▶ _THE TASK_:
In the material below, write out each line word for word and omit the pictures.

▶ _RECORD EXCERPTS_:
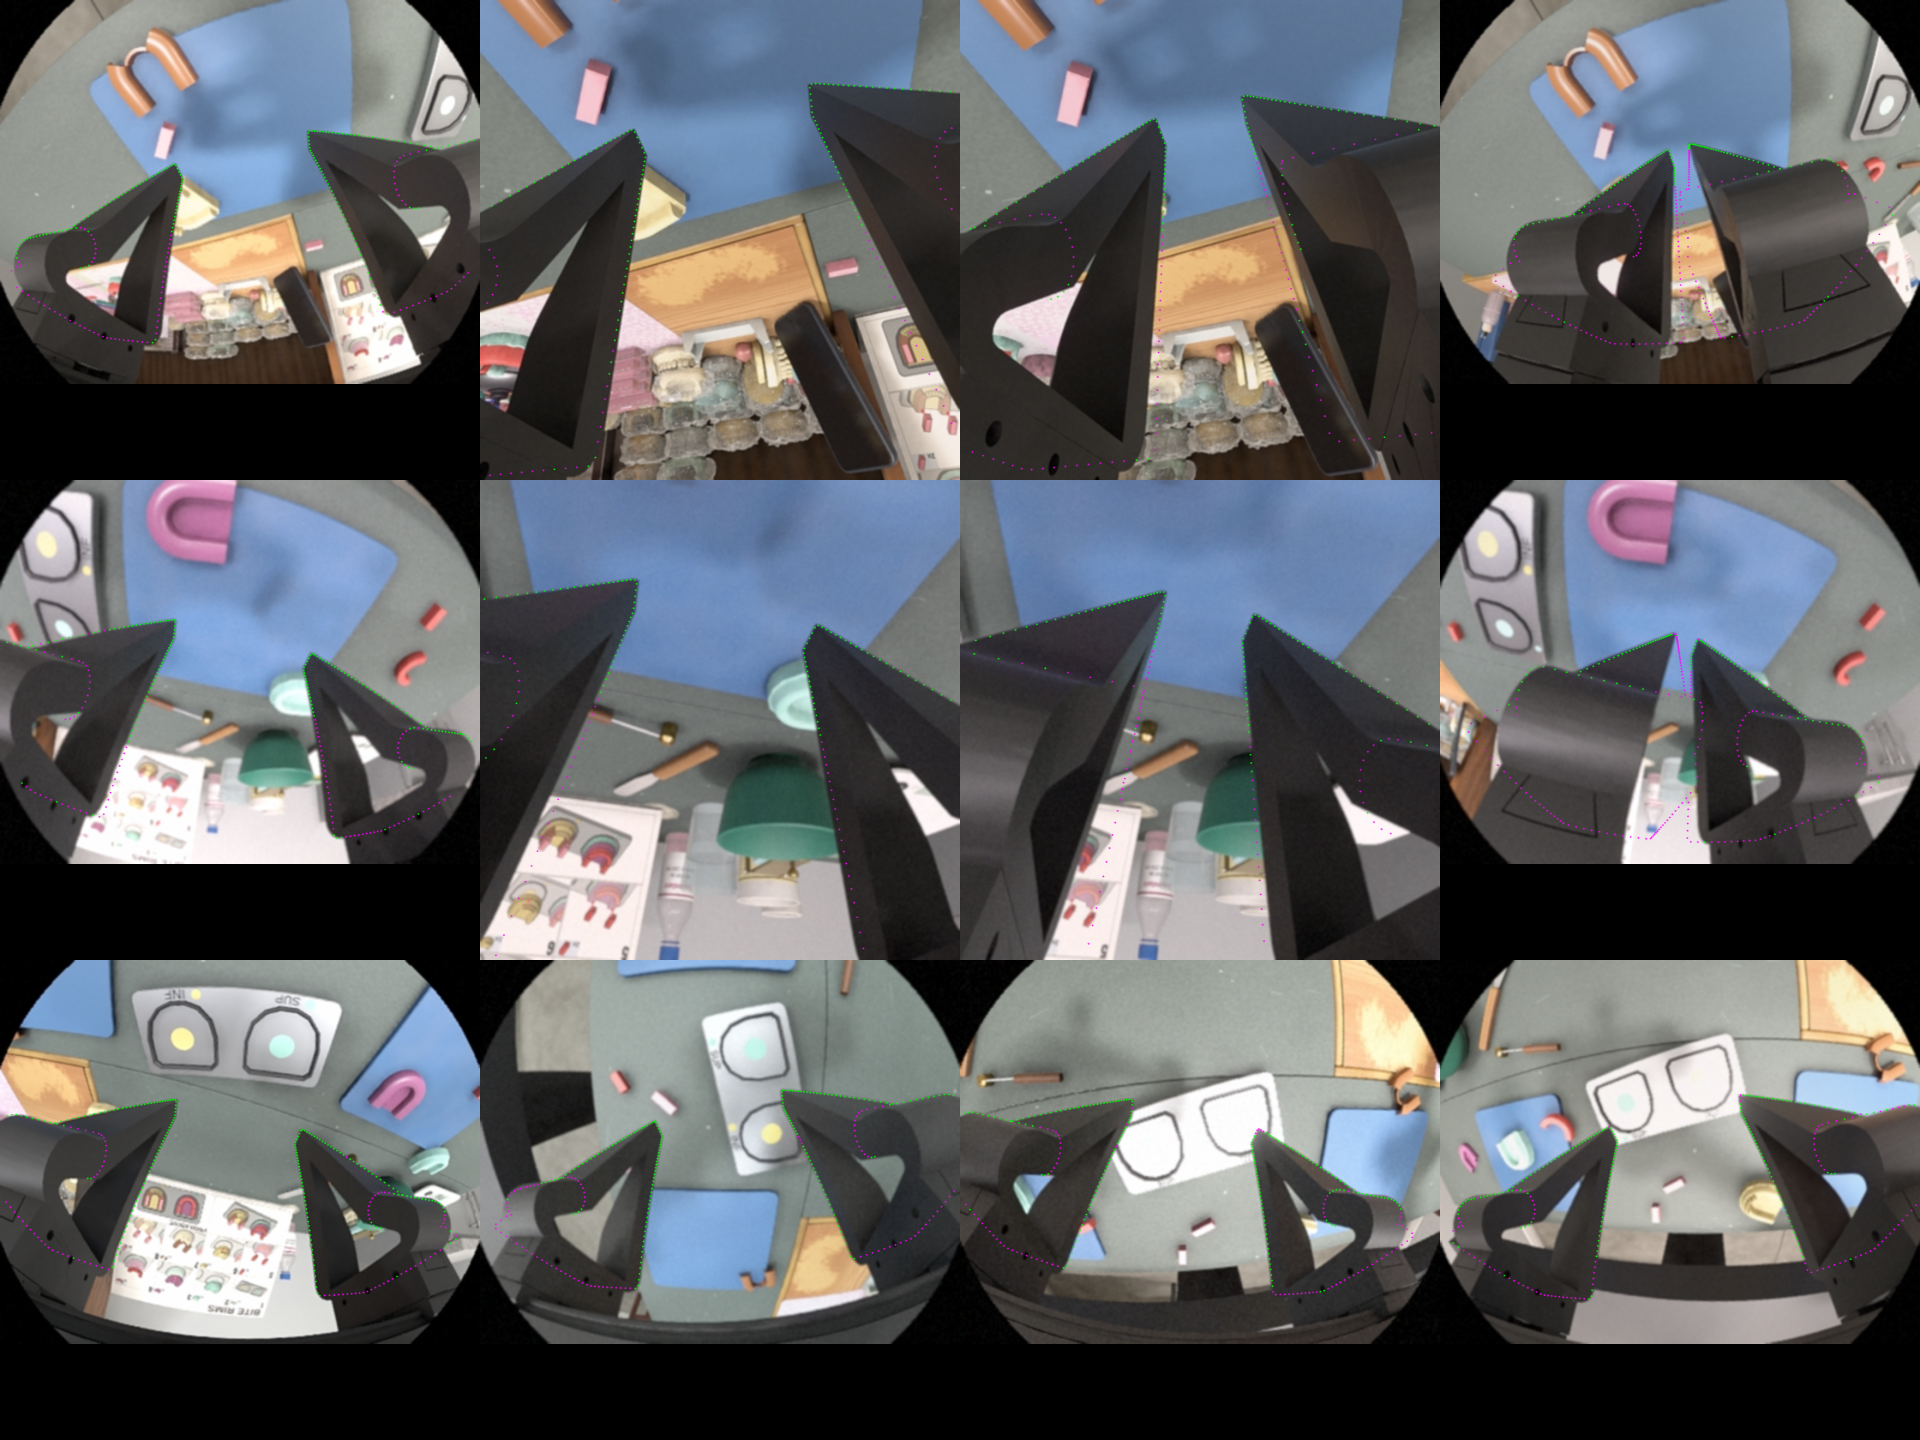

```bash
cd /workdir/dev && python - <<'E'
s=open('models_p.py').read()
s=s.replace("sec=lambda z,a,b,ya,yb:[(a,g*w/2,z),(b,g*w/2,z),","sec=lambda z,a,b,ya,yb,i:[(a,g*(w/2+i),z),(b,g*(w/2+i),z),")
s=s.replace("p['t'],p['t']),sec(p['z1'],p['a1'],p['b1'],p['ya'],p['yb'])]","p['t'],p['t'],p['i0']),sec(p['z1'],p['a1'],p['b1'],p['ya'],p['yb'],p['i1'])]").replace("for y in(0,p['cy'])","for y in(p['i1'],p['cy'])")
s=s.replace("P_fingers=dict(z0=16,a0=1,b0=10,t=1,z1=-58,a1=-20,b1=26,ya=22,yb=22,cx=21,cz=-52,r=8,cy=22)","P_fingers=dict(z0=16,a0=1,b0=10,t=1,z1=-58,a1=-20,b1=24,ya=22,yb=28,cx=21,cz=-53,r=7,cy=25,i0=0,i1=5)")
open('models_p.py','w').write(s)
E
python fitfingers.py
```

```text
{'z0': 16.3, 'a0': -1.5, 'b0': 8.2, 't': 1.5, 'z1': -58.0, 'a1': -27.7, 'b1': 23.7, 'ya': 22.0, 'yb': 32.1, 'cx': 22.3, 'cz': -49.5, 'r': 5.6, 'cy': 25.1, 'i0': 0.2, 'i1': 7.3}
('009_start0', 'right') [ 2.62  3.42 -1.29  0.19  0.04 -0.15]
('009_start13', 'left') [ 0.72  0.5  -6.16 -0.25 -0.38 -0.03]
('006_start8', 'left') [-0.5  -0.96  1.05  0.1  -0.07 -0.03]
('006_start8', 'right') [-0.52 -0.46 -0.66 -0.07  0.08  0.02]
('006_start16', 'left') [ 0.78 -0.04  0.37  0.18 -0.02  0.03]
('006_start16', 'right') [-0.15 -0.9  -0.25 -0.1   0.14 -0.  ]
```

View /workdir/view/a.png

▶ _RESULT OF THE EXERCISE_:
```bash
cd /workdir/dev && python - <<'E'
s=open('models_p.py').read()
s=s.replace("sec=lambda z,a,b,ya,yb:[(a,g*w/2,z),(b,g*w/2,z),","sec=lambda z,a,b,ya,yb,i:[(a,g*(w/2+i),z),(b,g*(w/2+i),z),")
s=s.replace("p['t'],p['t']),sec(p['z1'],p['a1'],p['b1'],p['ya'],p['yb'])]","p['t'],p['t'],p['i0']),sec(p['z1'],p['a1'],p['b1'],p['ya'],p['yb'],p['i1'])]").replace("for y in(0,p['cy'])","for y in(p['i1'],p['cy'])")
s=s.replace("P_fingers=dict(z0=16,a0=1,b0=10,t=1,z1=-58,a1=-20,b1=26,ya=22,yb=22,cx=21,cz=-52,r=8,cy=22)","P_fingers=dict(z0=16,a0=1,b0=10,t=1,z1=-58,a1=-20,b1=24,ya=22,yb=28,cx=21,cz=-53,r=7,cy=25,i0=0,i1=5)")
open('models_p.py','w').write(s)
E
python fitfingers.py
```

```text
{'z0': 16.3, 'a0': -1.5, 'b0': 8.2, 't': 1.5, 'z1': -58.0, 'a1': -27.7, 'b1': 23.7, 'ya': 22.0, 'yb': 32.1, 'cx': 22.3, 'cz': -49.5, 'r': 5.6, 'cy': 25.1, 'i0': 0.2, 'i1': 7.3}
('009_start0', 'right') [ 2.62  3.42 -1.29  0.19  0.04 -0.15]
('009_start13', 'left') [ 0.72  0.5  -6.16 -0.25 -0.38 -0.03]
('006_start8', 'left') [-0.5  -0.96  1.05  0.1  -0.07 -0.03]
('006_start8', 'right') [-0.52 -0.46 -0.66 -0.07  0.08  0.02]
('006_start16', 'left') [ 0.78 -0.04  0.37  0.18 -0.02  0.03]
('006_start16', 'right') [-0.15 -0.9  -0.25 -0.1   0.14 -0.  ]
```

View /workdir/view/a.png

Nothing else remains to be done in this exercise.